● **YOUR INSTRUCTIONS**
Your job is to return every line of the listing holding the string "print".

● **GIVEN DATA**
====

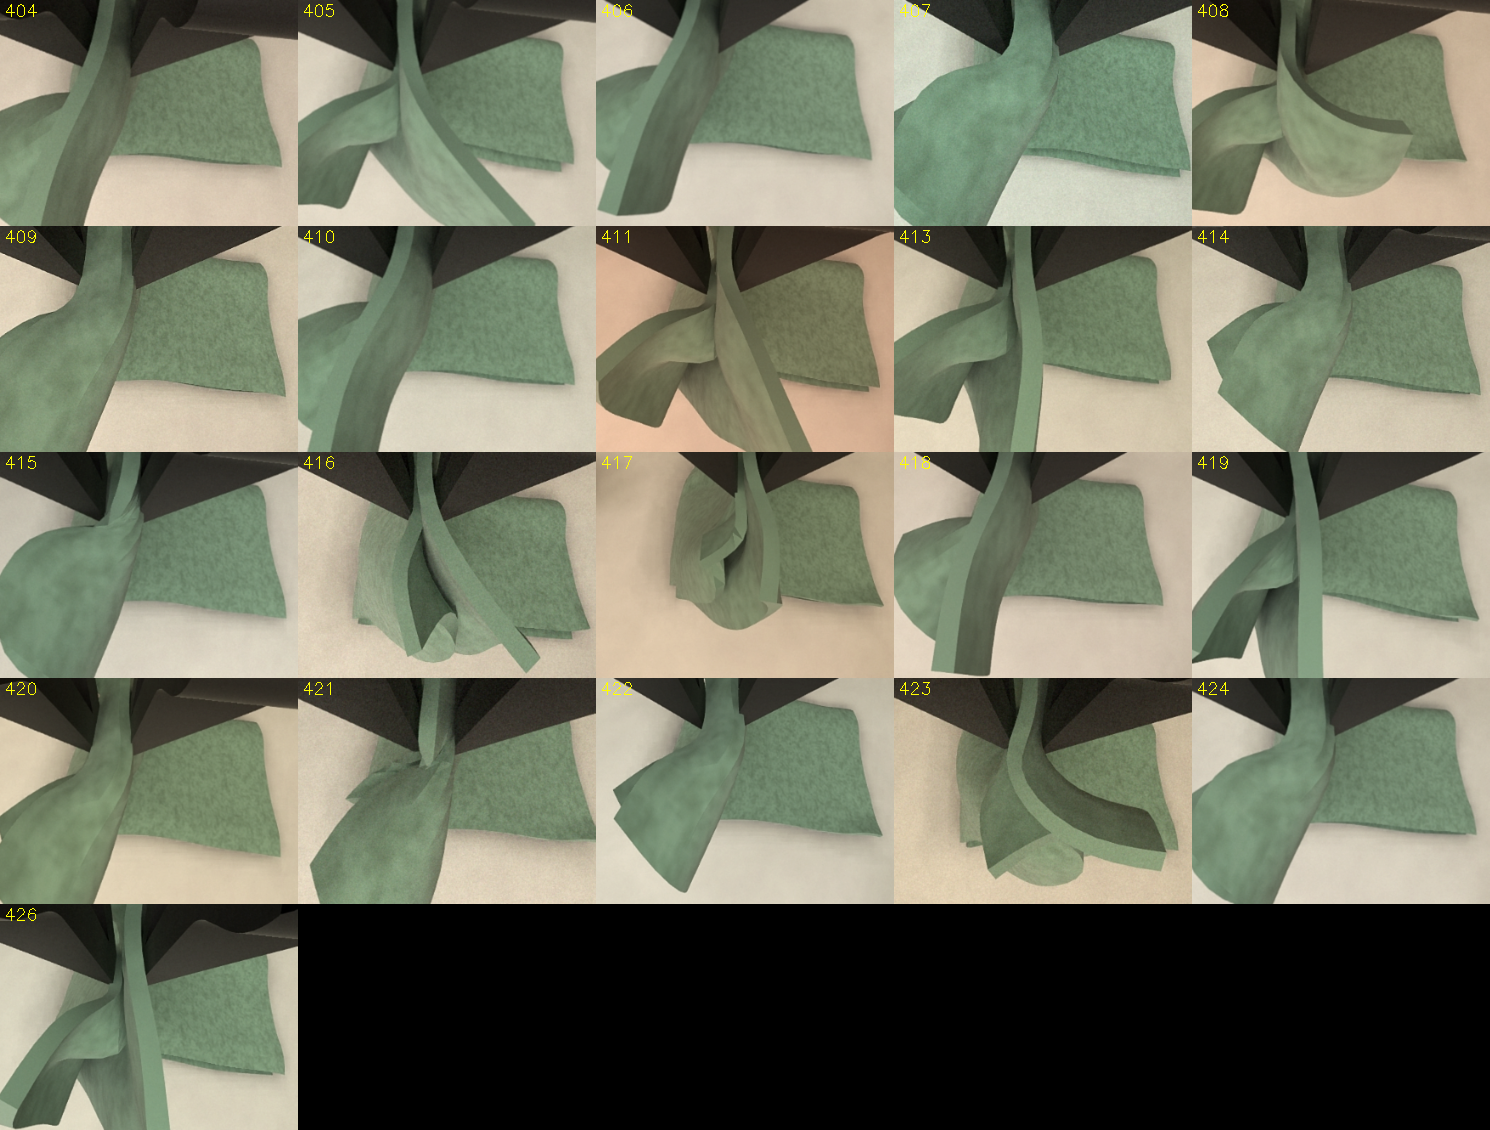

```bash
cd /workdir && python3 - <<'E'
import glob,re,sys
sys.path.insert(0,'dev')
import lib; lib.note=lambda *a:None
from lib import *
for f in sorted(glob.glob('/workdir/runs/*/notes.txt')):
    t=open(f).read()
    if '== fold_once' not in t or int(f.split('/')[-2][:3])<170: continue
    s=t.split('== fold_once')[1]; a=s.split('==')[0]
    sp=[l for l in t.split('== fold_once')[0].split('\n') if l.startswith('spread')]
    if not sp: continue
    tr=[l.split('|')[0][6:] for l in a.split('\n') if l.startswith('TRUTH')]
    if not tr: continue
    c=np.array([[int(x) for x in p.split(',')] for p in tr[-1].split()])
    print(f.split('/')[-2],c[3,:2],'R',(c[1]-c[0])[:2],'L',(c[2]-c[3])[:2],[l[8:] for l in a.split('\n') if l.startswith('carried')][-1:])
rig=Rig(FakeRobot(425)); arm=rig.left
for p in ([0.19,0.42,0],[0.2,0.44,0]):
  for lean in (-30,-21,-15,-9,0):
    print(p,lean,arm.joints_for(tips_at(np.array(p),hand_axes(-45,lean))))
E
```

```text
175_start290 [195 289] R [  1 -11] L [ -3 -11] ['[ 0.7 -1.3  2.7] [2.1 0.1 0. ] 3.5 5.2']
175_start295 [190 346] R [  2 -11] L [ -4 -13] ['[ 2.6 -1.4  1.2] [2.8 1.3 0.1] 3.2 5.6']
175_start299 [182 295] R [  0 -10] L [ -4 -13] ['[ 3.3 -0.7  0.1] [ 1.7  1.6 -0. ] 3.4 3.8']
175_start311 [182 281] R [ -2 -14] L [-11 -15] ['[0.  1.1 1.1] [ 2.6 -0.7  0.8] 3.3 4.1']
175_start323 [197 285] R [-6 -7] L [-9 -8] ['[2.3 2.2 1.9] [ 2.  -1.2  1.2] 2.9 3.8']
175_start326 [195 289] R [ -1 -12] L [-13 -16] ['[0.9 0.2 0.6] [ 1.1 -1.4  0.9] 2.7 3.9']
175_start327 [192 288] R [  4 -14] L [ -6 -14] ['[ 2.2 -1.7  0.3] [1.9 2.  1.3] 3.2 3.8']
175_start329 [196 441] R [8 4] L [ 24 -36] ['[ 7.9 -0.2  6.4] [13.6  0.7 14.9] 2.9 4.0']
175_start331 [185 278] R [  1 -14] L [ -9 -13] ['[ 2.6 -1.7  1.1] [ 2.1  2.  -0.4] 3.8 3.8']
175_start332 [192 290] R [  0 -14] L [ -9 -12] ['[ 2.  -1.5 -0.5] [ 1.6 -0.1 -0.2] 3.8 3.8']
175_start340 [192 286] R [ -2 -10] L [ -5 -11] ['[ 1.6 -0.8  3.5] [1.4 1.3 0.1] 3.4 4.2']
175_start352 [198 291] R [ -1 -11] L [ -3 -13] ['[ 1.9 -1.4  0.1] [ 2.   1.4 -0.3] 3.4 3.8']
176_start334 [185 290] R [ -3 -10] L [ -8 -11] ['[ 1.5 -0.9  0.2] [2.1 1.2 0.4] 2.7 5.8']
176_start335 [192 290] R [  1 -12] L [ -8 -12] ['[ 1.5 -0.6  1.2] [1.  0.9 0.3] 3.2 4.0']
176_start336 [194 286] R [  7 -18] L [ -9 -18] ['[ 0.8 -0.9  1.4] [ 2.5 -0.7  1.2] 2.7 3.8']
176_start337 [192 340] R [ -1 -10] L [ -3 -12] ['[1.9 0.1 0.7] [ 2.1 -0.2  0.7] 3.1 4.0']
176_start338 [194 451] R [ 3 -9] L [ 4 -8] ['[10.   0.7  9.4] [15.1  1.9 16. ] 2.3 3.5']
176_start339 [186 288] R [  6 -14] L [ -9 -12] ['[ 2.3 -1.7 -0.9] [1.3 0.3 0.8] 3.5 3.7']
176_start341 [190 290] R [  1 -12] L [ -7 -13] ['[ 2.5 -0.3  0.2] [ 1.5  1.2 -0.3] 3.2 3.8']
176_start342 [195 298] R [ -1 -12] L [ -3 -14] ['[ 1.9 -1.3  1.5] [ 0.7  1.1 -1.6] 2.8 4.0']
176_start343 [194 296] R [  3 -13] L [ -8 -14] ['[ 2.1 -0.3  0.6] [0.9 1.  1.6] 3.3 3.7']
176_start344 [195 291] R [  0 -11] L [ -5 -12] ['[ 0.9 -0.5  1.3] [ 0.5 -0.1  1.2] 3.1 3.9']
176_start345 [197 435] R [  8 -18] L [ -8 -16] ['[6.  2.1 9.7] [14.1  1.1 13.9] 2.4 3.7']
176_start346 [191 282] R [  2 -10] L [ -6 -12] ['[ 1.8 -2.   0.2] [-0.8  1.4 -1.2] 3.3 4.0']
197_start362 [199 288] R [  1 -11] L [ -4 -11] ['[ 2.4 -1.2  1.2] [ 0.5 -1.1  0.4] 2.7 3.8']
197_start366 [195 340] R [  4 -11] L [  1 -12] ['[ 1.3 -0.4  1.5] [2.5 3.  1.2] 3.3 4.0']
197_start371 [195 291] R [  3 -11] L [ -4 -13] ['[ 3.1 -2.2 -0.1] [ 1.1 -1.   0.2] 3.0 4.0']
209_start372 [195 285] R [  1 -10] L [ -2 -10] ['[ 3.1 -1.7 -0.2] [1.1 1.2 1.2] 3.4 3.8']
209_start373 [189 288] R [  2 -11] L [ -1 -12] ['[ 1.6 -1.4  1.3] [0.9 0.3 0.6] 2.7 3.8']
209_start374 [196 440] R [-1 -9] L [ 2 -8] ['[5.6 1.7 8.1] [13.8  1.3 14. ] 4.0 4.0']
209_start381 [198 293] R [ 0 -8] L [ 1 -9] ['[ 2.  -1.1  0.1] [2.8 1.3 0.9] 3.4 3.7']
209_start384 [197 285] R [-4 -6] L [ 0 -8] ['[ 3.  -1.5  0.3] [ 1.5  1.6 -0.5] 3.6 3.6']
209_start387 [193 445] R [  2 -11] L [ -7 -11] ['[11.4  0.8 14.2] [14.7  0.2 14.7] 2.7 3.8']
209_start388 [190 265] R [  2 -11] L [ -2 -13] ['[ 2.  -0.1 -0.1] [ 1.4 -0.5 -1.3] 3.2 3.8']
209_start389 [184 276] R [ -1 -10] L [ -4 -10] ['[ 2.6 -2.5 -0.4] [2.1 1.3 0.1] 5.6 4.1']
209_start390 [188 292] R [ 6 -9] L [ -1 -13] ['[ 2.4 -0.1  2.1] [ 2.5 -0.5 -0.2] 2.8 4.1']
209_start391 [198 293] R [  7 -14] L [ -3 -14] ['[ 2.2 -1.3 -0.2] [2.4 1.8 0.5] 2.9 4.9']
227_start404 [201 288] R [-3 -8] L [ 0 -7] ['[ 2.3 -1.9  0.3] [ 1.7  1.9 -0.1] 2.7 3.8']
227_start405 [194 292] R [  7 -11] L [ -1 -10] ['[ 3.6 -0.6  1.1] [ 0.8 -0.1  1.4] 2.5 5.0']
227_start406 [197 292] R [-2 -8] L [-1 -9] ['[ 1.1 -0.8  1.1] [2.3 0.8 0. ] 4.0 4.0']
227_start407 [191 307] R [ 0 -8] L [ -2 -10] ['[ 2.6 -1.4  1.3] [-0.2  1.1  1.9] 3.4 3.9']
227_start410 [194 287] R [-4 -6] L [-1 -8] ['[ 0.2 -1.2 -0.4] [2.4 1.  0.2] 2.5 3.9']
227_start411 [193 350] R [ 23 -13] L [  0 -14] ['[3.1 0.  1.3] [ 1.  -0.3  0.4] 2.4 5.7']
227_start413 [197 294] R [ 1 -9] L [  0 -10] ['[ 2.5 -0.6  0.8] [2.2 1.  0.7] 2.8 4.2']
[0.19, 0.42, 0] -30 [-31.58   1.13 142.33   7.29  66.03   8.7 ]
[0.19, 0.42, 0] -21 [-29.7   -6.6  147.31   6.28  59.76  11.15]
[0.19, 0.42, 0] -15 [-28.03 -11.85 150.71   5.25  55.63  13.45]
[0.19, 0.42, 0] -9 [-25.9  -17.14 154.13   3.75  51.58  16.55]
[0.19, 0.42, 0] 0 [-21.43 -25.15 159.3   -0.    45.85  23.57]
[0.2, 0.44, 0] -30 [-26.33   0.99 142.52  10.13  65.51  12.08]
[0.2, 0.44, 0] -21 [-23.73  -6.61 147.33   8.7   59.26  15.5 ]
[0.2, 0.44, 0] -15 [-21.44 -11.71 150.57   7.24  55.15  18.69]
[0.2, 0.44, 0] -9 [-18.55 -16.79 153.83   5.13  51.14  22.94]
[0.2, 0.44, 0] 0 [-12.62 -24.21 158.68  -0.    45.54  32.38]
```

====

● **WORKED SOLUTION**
    print(f.split('/')[-2],c[3,:2],'R',(c[1]-c[0])[:2],'L',(c[2]-c[3])[:2],[l[8:] for l in a.split('\n') if l.startswith('carried')][-1:])
    print(p,lean,arm.joints_for(tips_at(np.array(p),hand_axes(-45,lean))))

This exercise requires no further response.